They are as elusive as diamonds, rare gems in the earth that require tedious, skillful searching to locate. When finally found, their bewitching aroma casts such a powerful spell, people spend huge sums to procure them.
White truffles are some of the most prized ingredients in the world of fine dining. They can command prices of thousands of dollars per pound, comparable to expensive varieties of caviar.
Technically, they are the fruits of fungus—not the fungus itself but the part that produces its spores. They grow underground, typically near the roots of trees in northern and central Italy, where the mild climate and humidity from surrounding waters create ideal growing conditions. Contributing to their coveted status is the fact that they only exist in the wild—compared to the less expensive black truffles, which can be cultivated. They’re also only available during the short window between late September and December.

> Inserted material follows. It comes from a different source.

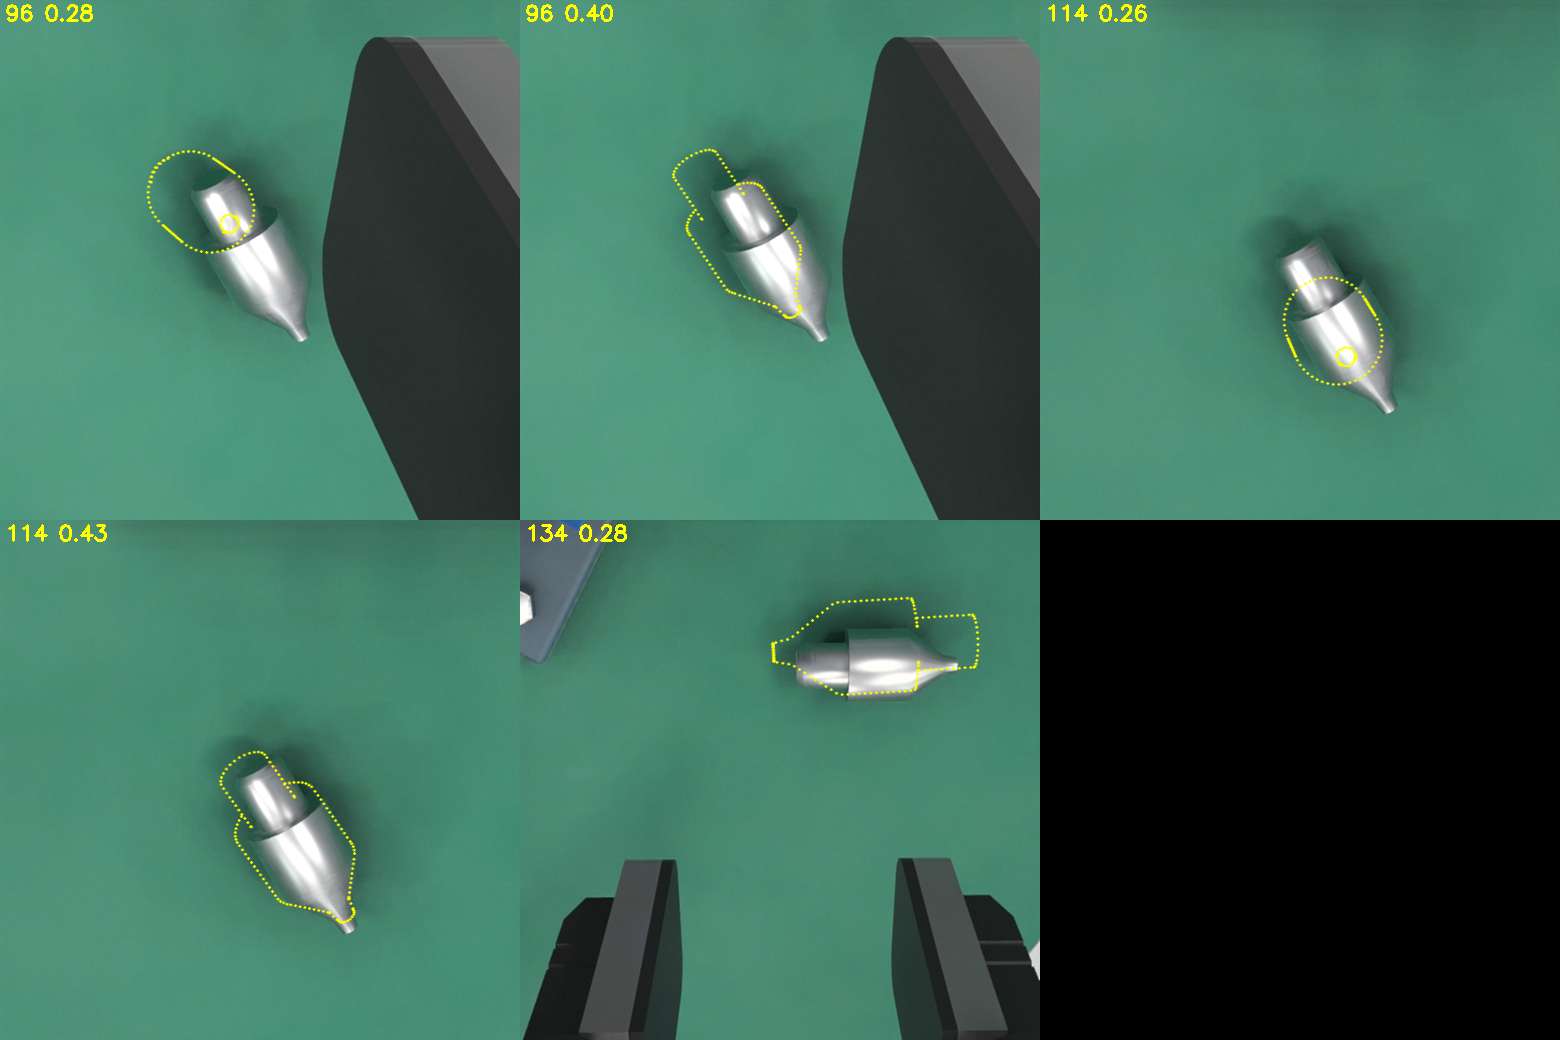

What makes them so beloved? “It’s the ultimate experience of the senses,” said chef Joey Campanaro, who runs several New York City restaurants, including The Little Owl, Market Table, and The Clam. “It’s the aroma on the taste buds.”
Meanwhile, chef Jimmy Bradley of The Red Cat in Chelsea is enthralled by their seasonality and how they announce the arrival of autumn. “It’s a European expression of the American concept of the harvest,” he said. “And they’re more exciting than pumpkins.”
The fragrance of white truffles is reminiscent of a pungent cheese—a musky scent, mixed with the raw freshness of dirt. Upon smelling it, your mouth salivates, as your tastebuds anticipate the umami.
Each truffle has about 120 different aromas, according to Vittorio Giordano, vice president of Urbani, the world’s largest purveyor of truffles, based in Umbria, Italy. And no two truffles smell the same.
Since the Romans first began consuming these delicacies, the key to finding white truffles has been their powerful scent. Traditionally, truffle hunters employed female pigs, which are attracted to the pheromones secreted by the truffles. The problem, though, was that the pigs often ate the prized fungi. Nowadays, truffle hunters train dogs instead.
Drawing from a wealth of knowledge passed down through the generations, hunters know which trees to look for and the best weather conditions for hunting.
A Trusted Tradition
Many chefs and restaurants get their white truffles from Urbani. Back when the company was founded in 1850, truffles were rarely exported to other parts of the world. Today, the company controls about 70 percent of the world’s truffle market.
While Urbani labels all their products with the name of the fungi species, thus indicating the country of origin, the Food and Drug Administration (FDA) does not require such labeling. When shopping for truffle products from other purveyors, customers may not be getting the information they need to make their purchase.
“They [consumers] should have the right to know,” Giordano said. He hopes that the FDA can establish labeling rules in the future, just like in Italy—where labeling is required by law.
Italian and French black truffles, for example, are a different species than Chinese black truffles, which results in significantly different prices for the two. “It’s like buying a ring made out of gold [versus] one made out of metal,” he said.
Tips for the Home Cook
When it comes to selecting white truffles, Campanaro has a few criteria. Truffles that grow on chestnut trees are the most pungent, he says, so he looks for a reddish tint on the surface that indicates their provenance. Campanaro also looks for a uniform shape so that there’s maximum surface area when shaving the truffle for a dish. Those from Alba or Italy’s Piedmont region in general are his favorite.
Giordano suggests that people go by the aromas that appeal to them, since each truffle has its own particular scent—and each person senses different odors.
Bradley tests for firmness. “The less firm, the older it is,” he said. White truffles have a short shelf life; they should be consumed as soon as possible.
But if you must store them, Giordano warns against the common practice of placing them in rice. “Truffles are 90 percent water. Rice will absorb the moisture,” he said.
Instead, Campanaro suggests to wrap them in a paper towel and storing them in an airtight container.
Because truffles have such a powerful allure all their own, add them to dishes that let them shine. Scrambled eggs with butter, a homemade pasta or risotto, or even mashed potatoes will do the trick. Simply use a toothbrush to brush off the dirt from the truffle, then shave thin slices over the dish using a truffle slicer.
For the ultimate meal, pair with a Barolo or Barbaresco wine from Piedmont, the same region where white truffles reign.